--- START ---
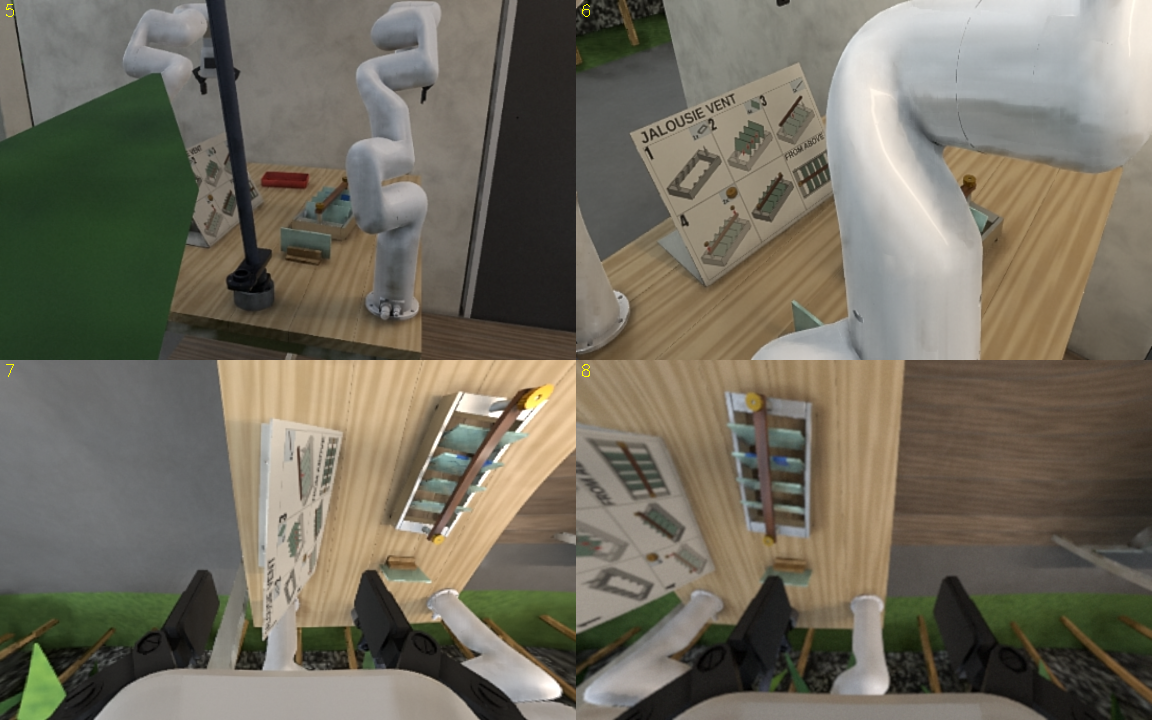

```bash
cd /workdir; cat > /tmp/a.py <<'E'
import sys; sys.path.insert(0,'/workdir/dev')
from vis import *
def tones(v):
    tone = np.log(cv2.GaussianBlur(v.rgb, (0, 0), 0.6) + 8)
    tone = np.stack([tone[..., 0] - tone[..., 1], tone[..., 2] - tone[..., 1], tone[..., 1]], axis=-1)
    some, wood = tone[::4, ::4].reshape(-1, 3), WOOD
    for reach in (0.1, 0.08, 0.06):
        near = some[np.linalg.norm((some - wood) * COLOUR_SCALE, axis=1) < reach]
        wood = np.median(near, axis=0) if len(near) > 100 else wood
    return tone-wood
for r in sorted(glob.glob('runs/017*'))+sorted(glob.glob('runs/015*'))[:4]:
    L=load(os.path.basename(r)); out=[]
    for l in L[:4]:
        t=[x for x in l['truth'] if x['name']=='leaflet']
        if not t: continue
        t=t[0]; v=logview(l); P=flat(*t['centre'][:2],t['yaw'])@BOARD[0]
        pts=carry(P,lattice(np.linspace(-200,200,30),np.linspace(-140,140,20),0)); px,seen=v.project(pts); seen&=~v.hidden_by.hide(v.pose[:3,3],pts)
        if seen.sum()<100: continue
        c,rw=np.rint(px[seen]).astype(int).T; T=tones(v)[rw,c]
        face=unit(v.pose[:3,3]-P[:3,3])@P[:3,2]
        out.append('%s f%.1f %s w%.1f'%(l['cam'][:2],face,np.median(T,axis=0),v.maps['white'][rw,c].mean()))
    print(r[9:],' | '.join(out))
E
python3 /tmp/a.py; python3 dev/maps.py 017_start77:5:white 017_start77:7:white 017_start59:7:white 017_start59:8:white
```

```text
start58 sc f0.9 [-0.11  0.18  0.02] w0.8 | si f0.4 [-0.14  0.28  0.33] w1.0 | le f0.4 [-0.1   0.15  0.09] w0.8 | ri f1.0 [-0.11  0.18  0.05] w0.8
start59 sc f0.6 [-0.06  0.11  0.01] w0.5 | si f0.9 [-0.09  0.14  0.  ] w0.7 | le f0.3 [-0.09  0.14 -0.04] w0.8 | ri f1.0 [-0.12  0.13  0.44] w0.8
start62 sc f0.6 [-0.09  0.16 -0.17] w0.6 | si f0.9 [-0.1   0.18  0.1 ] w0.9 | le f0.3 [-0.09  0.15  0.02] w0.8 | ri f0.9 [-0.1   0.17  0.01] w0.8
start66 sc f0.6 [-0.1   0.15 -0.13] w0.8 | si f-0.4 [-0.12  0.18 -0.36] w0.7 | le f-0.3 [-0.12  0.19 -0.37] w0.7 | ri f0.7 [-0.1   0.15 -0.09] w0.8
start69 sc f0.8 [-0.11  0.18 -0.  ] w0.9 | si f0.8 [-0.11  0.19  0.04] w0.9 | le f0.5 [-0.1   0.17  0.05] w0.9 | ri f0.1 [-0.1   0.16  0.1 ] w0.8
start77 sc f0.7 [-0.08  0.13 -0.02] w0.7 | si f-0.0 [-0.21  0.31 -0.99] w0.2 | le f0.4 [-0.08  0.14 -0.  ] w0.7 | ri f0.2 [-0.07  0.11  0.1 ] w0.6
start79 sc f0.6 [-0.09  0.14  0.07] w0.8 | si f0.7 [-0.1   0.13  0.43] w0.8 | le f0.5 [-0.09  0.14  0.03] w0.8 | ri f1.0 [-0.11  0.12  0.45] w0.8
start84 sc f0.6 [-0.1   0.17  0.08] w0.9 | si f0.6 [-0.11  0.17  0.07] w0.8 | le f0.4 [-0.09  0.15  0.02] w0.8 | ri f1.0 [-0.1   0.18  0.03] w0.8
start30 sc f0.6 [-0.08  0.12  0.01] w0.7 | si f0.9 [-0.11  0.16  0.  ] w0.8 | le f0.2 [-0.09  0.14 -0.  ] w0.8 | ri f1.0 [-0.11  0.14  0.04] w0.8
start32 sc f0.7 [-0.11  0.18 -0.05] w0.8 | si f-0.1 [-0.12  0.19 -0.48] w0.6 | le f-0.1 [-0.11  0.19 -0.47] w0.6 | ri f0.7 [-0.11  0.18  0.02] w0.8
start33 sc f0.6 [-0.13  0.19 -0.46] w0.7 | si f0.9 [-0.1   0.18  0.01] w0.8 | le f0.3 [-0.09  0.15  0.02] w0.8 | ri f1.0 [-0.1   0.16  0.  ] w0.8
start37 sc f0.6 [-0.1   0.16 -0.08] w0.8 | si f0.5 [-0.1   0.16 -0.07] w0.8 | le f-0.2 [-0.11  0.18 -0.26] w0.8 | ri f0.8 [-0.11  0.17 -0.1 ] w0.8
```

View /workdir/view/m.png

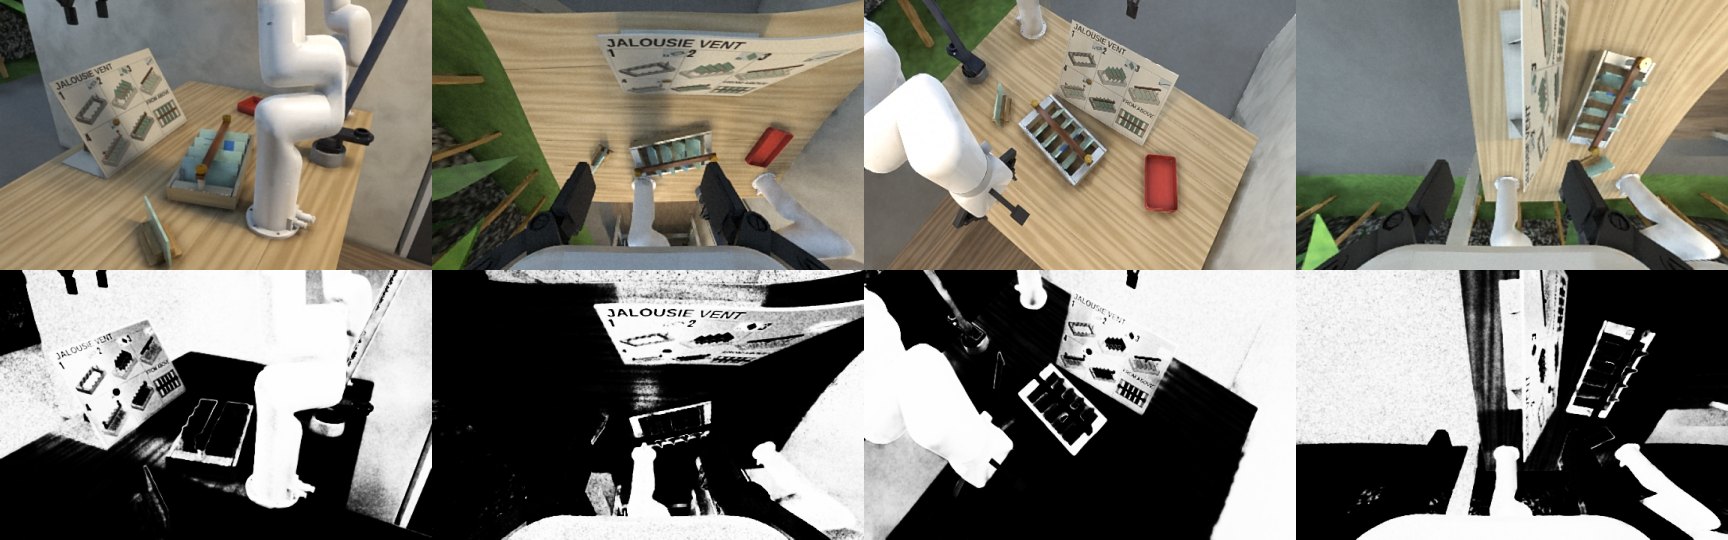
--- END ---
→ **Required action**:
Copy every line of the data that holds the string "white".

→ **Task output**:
        out.append('%s f%.1f %s w%.1f'%(l['cam'][:2],face,np.median(T,axis=0),v.maps['white'][rw,c].mean()))
python3 /tmp/a.py; python3 dev/maps.py 017_start77:5:white 017_start77:7:white 017_start59:7:white 017_start59:8:white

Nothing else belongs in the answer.